Another motivation to formulate SUSY was that it provided candidate particles beyond the Standard Model for dark matter, called SUSY WIMPs, with an expected range of masses and some fairly well defined properties. But, while dark matter particles are not ruled out experimentally (and indeed are supported by lots of evidence and lots of researchers), the particular varieties of WIMPs that would be expected to be dark matter candidates in SUSY theories (whose interactions with other particles and properties except mass are largely predicted by the theory), are almost completely ruled out by LHC experiments, direct dark matter detection experiments, and the dynamics of dark matter that can be inferred from astronomy observations. The "hot" candidates for dark matter like sterile neutrinos, axion-like dark matter, "warm dark matter", self-interacting dark matter, and primordial black holes, are all inconsistent with the SUSY WIMP dark matter candidates that had seemed so appealing before evidence was collected.

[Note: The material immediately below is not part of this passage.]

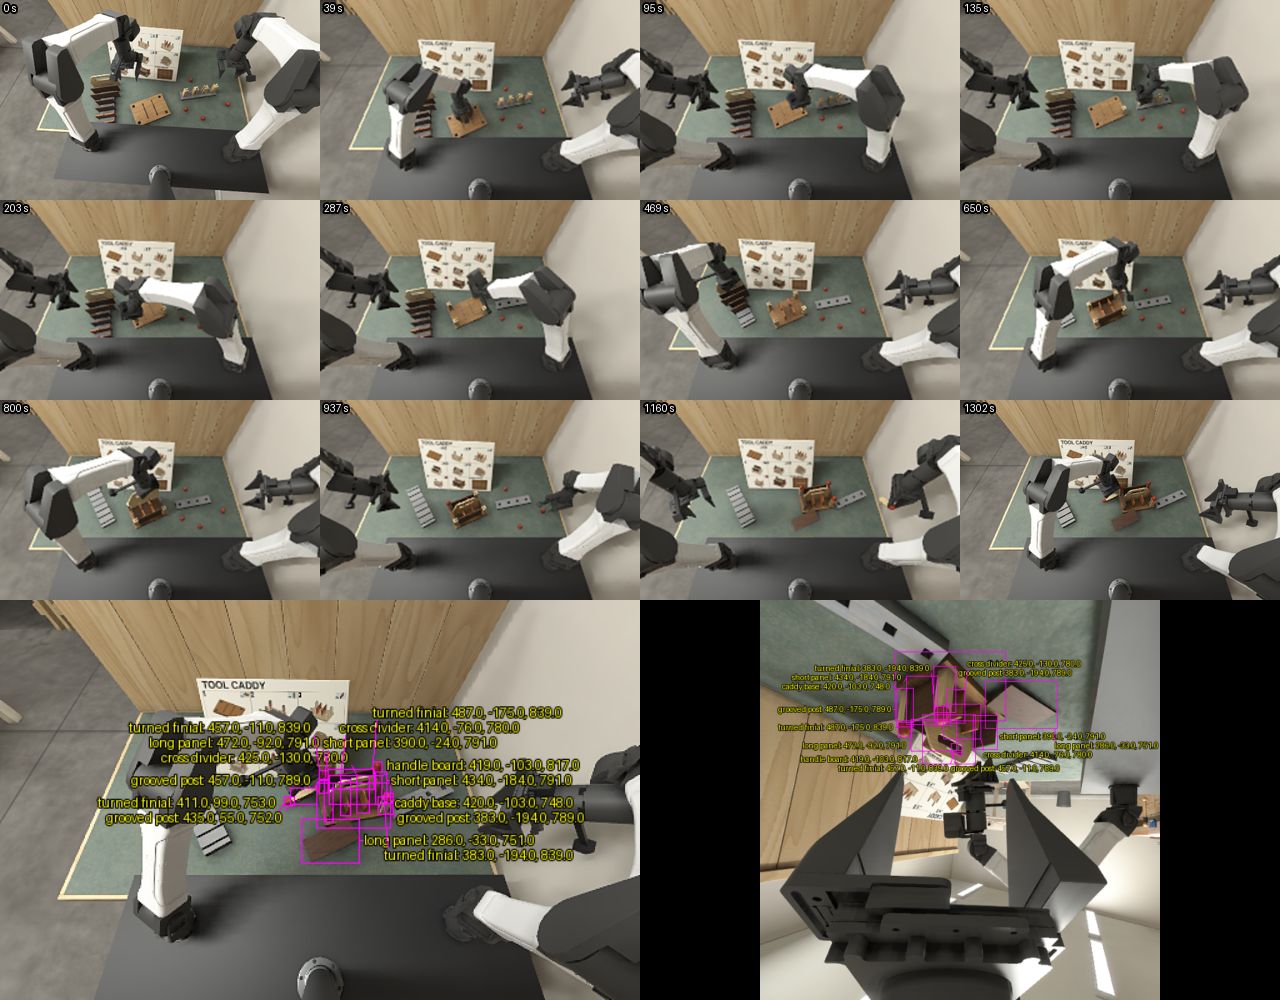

SUSY was also popular because it was seen as the primary or exclusive low energy realization of string theory, at a time when there was a widely shared naive hope that a single possible string theory variant would uniquely define the reality that we observe if we just developed the theory a little further. But, as the problem of connecting high level abstractions in string theory to low energy phenomenology proved much more murky than anticipated, and in the last year or two, it became apparently that most or all realizations of string theory have properties that are inconsistent with the observed universe in a categorical and generic way, yet another motivation for SUSY has been undermined, although not entirely eliminated.
Even one of the great "beautiful" features of SUSY (gauge unification at the GUT scale) in the minimal supersymmetric model (MSSM) that seemed to hold true at the time it was originally formulated, is no longer consistent with existing more precise measurements of physical constants and the beta functions of SUSY constants predicted in the MSSM.
SUSY is more mathematically tractable than the Standard Model in many respects and as a result, its predictions about systems that are difficult to analyze analytically or numerically can help give us useful intuition about high energy physics systems, because SUSY and the Standard Model are necessarily very similar to each other at low to intermediate energy scales. But, enthusiasm for SUSY and its low energy theory of everything counterpart, SUGRA (supergravity), has waned considerably because of these recent developments.
However, SUSY is still an attractive target because it is a coherent alternative to the Standard Model that makes predictions that can be calculated for any given set of parameters, and has lots of moving parts that prevent it from being ruled out definitively. Many of the alternative beyond the Standard Model theories in particle physics such as "Technicolor" (a composite Higgs boson theory) and composite Standard Model fermion theories, are in an even greater shambles in the wake of the discovery of the Higgs boson and nothing else at the Large Hadron Collider. And, less objectively, lots of theorists and phenomenologists also have a lot of sunk investment in supersymmetric theories which they have devoted many years and sometimes whole careers to master and develop and can't easily develop some new research agenda at this stage of their career.
Post Script
As my explanation above suggests, I am not among those who think that supersymmetry is an accurate description of reality.